Mechanistic theories of MNS functioning fall broadly into two camps: motor and cognitive theories. Classical motor theories posit that abstract action representations arise from simulating actions within the motor system, while newer cognitive theories propose that abstract action representations arise from the integration of multiple domains of information: perceptual, motor, semantic, and conceptual. Aside from these competing theories, there are more fundamental controversies surrounding the human MNS – even the very existence of mirror neurons in this network is debated. As such, the term "MNS" is sometimes eschewed for more functionally defined names such as "action observation network", "action identification network", and "action representation network".

Premotor cortex

Mirror neurons were first discovered in macaque premotor cortex. The premotor cortex is associated with a diverse array of functions, encompassing low-level motor control, motor planning, sensory guidance of movement, along with higher level cognitive functions such as language processing and action comprehension. The premotor cortex has been found to contain subregions with unique cytoarchitectural properties, the significance of which is not yet fully understood. In humans, sensorimotor mirroring responses are also found throughout premotor cortex and adjacent sections of inferior frontal gyrus and supplementary motor area.

Visuospatial information is more prevalent in ventral premotor cortex than dorsal premotor cortex. In humans, sensorimotor mirroring responses extend beyond ventral premotor cortex into adjacent regions of inferior frontal gyrus, including Broca's area, an area that is critical to language processing and speech production. Action representations in inferior frontal gyrus can be evoked by language, such as action verbs, in addition to the observed and performed actions typically used as stimuli in biological motion studies. The overlap between language and action understanding processes in inferior frontal gyrus has spurred some researchers to suggest overlapping neurocomputational mechanisms between the two. Dorsal premotor cortex is strongly associated with motor preparation and guidance, such as representing multiple motor choices and deciding the final selection of action.

Intraparietal sulcus

Classical studies of action observation have found mirror neurons in macaque intraparietal sulcus. In humans, sensorimotor mirroring responses are centered around the anterior intraperietal sulcus, with responses also seen in adjacent regions such as inferior parietal lobule and superior parietal lobule. Intraparietal sulcus has been shown to more sensitive to the motor features of biological motion, relative to semantic features. Intraparietal sulcus has been shown to encode magnitude in a domain-general manner, whether it be the magnitude of a motor movement, or the magnitude of a person's social status. Intraparietal sulcus is considered a part of the dorsal visual stream, but is also thought to receive inputs from non-dorsal stream regions such as lateral occipitotemporal cortex and posterior superior temporal sulcus.

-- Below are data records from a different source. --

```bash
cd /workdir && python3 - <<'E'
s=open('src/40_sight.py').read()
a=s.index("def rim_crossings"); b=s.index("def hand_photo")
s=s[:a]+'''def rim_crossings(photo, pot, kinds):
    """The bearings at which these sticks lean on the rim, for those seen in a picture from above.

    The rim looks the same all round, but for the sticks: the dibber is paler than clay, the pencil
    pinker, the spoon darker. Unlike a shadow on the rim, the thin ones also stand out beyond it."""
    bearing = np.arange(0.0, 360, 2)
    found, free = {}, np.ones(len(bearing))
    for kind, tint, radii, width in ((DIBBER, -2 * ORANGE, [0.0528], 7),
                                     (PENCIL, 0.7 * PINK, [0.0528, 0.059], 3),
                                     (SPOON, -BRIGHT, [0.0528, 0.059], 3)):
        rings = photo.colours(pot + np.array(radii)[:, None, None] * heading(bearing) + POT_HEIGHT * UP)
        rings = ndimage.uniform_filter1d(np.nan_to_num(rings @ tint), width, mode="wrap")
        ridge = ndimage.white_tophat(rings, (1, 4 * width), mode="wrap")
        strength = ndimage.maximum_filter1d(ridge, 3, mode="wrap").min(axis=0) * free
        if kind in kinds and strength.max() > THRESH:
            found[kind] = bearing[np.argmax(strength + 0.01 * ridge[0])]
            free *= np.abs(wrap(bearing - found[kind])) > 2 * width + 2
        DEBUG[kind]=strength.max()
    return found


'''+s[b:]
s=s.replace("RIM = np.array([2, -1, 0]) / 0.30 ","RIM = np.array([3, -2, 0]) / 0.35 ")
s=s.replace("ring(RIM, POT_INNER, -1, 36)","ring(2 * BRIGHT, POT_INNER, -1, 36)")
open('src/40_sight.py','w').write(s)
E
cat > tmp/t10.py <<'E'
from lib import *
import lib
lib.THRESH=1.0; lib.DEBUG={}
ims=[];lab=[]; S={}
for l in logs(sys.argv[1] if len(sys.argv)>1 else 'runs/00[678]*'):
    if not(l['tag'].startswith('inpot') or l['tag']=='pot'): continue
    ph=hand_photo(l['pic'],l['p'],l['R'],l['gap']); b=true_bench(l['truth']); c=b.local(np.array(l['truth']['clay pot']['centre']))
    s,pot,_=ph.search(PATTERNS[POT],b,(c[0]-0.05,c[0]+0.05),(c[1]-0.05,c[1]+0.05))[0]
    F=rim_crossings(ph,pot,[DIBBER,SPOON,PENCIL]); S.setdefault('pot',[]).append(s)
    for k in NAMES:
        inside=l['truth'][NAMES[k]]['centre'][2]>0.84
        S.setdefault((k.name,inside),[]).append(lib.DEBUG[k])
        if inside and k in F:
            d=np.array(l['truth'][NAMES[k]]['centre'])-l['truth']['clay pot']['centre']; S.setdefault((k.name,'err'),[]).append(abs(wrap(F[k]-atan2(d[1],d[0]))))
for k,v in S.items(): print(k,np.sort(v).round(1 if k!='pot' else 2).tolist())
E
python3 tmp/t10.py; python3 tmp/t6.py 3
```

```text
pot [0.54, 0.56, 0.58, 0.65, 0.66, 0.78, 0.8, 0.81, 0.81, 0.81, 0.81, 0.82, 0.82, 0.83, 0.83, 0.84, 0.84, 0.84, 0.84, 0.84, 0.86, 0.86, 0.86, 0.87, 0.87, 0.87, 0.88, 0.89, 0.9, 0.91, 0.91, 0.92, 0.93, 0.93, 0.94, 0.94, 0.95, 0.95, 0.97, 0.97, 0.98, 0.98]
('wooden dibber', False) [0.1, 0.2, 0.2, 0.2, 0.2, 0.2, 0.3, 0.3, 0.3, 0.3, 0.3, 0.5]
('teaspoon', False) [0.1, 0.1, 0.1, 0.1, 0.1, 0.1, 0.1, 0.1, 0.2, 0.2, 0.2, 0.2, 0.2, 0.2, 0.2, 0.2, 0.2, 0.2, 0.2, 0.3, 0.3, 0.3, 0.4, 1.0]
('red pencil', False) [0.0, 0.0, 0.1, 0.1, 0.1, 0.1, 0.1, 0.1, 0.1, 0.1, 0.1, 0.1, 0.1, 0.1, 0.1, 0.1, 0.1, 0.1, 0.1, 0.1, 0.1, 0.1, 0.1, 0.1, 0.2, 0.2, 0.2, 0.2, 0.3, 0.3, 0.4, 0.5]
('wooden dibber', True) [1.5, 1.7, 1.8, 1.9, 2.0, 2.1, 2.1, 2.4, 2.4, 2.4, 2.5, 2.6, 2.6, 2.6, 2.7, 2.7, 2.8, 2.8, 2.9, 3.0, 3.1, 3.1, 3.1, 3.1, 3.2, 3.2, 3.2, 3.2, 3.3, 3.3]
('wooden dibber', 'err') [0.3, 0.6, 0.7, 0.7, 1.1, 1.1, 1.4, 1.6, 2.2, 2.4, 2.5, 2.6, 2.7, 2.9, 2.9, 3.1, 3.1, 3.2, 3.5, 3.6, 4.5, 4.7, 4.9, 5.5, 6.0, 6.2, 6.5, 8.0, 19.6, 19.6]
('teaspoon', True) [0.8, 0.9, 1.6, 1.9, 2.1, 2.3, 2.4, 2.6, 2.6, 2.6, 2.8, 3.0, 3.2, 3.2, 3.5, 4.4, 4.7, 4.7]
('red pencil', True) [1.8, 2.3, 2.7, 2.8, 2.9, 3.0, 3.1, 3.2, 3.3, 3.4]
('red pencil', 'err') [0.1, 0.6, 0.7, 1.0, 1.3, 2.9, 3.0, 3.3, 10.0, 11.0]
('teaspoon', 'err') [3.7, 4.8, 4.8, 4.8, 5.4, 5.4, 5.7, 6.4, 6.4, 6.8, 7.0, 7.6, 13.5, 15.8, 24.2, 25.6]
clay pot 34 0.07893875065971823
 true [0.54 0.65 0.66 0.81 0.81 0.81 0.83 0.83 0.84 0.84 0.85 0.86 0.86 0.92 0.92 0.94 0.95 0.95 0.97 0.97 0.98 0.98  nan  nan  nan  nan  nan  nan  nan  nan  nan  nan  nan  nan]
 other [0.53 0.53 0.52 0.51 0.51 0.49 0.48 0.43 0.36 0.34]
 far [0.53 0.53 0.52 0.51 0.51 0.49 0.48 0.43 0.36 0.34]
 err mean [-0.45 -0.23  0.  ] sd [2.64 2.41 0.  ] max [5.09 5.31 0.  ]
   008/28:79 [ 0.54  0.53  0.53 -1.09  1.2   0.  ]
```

Lateral occipitotemporal cortex (LOTC)

LOTC encompasses lateral regions of the visual cortex such as V5 and extrastriate body area. Though LOTC is typically associated with visual processing, sensorimotor mirroring responses and abstract action representations are reliably found in this region. LOTC includes cortical areas that are sensitive to motion, objects, body parts, kinematics, body postures, observed movements, and semantic content in verbs. LOTC is thought to encode the fine sensorimotor details of an observed action (e.g. local kinematic and perceptual features). LOTC is also thought to bind together the different means by which a specific action can be carried out.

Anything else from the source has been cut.